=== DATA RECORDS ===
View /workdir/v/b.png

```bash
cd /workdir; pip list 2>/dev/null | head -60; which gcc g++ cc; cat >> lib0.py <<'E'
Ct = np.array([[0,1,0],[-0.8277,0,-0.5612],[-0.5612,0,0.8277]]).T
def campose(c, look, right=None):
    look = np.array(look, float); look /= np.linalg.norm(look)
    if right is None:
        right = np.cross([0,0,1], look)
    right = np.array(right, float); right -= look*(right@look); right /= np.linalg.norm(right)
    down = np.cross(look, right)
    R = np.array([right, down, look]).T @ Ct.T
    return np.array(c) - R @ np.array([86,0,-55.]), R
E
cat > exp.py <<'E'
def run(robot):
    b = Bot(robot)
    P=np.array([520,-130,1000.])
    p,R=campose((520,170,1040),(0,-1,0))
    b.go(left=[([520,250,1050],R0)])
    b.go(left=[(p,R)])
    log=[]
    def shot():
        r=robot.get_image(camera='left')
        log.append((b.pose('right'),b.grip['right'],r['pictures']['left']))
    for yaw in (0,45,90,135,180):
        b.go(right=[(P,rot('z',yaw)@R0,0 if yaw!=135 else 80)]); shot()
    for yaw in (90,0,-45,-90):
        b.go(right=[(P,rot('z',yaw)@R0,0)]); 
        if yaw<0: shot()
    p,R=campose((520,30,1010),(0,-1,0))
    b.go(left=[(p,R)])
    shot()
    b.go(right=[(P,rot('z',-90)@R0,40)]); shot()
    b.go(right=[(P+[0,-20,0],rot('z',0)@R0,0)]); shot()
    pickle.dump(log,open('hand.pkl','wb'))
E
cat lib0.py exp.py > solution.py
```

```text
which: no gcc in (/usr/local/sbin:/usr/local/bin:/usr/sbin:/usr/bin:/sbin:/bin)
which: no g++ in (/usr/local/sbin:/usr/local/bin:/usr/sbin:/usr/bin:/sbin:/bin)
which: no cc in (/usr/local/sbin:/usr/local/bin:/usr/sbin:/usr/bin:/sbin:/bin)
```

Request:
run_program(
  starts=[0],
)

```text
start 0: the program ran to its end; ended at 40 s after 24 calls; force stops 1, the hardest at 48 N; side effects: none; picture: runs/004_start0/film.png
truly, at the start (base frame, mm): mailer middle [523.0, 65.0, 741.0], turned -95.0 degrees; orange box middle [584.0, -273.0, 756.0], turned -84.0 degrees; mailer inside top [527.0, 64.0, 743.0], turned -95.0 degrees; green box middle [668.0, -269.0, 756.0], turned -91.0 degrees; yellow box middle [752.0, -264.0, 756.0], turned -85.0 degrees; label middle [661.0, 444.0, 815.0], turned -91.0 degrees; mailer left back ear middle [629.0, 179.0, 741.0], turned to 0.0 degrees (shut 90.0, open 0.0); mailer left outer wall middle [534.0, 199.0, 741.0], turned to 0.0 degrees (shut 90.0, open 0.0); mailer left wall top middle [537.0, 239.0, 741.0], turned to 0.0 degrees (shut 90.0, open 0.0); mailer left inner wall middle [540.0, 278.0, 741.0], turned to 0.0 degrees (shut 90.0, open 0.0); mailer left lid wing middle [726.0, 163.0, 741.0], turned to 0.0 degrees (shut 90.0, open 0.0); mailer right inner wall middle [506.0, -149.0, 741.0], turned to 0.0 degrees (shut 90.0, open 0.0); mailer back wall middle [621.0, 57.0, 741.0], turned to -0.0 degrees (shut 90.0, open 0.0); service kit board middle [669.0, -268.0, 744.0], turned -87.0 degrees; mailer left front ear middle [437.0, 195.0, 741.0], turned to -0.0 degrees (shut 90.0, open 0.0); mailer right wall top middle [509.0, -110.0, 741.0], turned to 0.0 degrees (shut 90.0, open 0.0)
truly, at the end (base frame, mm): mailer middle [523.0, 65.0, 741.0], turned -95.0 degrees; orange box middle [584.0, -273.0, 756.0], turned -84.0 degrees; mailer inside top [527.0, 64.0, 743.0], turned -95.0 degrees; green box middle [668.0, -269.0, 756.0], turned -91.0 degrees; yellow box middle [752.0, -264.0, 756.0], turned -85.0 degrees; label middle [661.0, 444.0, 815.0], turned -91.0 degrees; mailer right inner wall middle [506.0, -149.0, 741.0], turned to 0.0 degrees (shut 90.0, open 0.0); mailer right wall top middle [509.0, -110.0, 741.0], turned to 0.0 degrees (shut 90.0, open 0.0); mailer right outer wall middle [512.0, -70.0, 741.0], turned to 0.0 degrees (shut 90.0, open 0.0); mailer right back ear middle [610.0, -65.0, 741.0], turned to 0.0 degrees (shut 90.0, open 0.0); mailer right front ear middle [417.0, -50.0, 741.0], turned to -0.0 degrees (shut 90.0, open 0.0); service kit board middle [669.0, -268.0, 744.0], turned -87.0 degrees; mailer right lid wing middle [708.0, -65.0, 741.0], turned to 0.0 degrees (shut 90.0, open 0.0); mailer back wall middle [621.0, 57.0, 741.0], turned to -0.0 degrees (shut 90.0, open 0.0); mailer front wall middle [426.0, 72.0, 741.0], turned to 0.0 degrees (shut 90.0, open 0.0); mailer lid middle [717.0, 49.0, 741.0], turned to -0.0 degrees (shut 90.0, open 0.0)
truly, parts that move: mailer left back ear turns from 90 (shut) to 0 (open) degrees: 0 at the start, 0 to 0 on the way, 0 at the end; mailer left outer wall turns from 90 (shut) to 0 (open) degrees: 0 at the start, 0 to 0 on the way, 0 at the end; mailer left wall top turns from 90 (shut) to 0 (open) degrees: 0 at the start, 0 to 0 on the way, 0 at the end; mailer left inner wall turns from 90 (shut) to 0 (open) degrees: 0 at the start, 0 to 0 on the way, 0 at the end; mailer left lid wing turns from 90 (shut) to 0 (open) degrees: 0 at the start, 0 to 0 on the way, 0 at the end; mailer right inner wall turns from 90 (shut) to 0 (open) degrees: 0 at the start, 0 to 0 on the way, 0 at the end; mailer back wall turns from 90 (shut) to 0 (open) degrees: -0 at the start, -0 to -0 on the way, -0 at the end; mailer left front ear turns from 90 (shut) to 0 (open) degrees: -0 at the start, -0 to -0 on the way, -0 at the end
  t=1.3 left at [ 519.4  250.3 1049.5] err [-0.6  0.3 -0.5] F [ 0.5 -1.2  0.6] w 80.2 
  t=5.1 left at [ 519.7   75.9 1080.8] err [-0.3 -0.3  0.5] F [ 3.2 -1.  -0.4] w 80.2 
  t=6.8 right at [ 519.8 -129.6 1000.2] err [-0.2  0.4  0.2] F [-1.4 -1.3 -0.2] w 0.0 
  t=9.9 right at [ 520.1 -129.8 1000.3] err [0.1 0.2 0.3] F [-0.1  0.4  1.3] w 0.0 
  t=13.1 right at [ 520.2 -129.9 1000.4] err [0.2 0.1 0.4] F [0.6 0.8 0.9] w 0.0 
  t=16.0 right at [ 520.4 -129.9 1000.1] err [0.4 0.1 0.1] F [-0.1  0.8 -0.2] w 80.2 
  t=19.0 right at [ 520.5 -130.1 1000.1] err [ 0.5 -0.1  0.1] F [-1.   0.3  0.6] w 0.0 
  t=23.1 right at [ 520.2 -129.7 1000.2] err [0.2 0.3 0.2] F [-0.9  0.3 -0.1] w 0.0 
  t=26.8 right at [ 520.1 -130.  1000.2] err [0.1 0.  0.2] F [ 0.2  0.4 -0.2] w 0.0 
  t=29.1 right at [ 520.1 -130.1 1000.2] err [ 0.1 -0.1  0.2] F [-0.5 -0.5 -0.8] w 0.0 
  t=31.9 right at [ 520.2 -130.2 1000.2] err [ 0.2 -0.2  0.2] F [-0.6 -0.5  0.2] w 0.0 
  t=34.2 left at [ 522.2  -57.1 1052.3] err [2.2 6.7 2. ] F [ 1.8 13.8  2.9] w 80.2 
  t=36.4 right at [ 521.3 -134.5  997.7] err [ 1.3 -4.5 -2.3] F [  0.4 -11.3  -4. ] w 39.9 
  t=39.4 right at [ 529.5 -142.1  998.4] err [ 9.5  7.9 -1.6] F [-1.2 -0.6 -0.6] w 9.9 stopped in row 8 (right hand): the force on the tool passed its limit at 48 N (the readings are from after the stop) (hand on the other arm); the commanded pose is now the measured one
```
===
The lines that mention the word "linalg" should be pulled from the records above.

    look = np.array(look, float); look /= np.linalg.norm(look)
    right = np.array(right, float); right -= look*(right@look); right /= np.linalg.norm(right)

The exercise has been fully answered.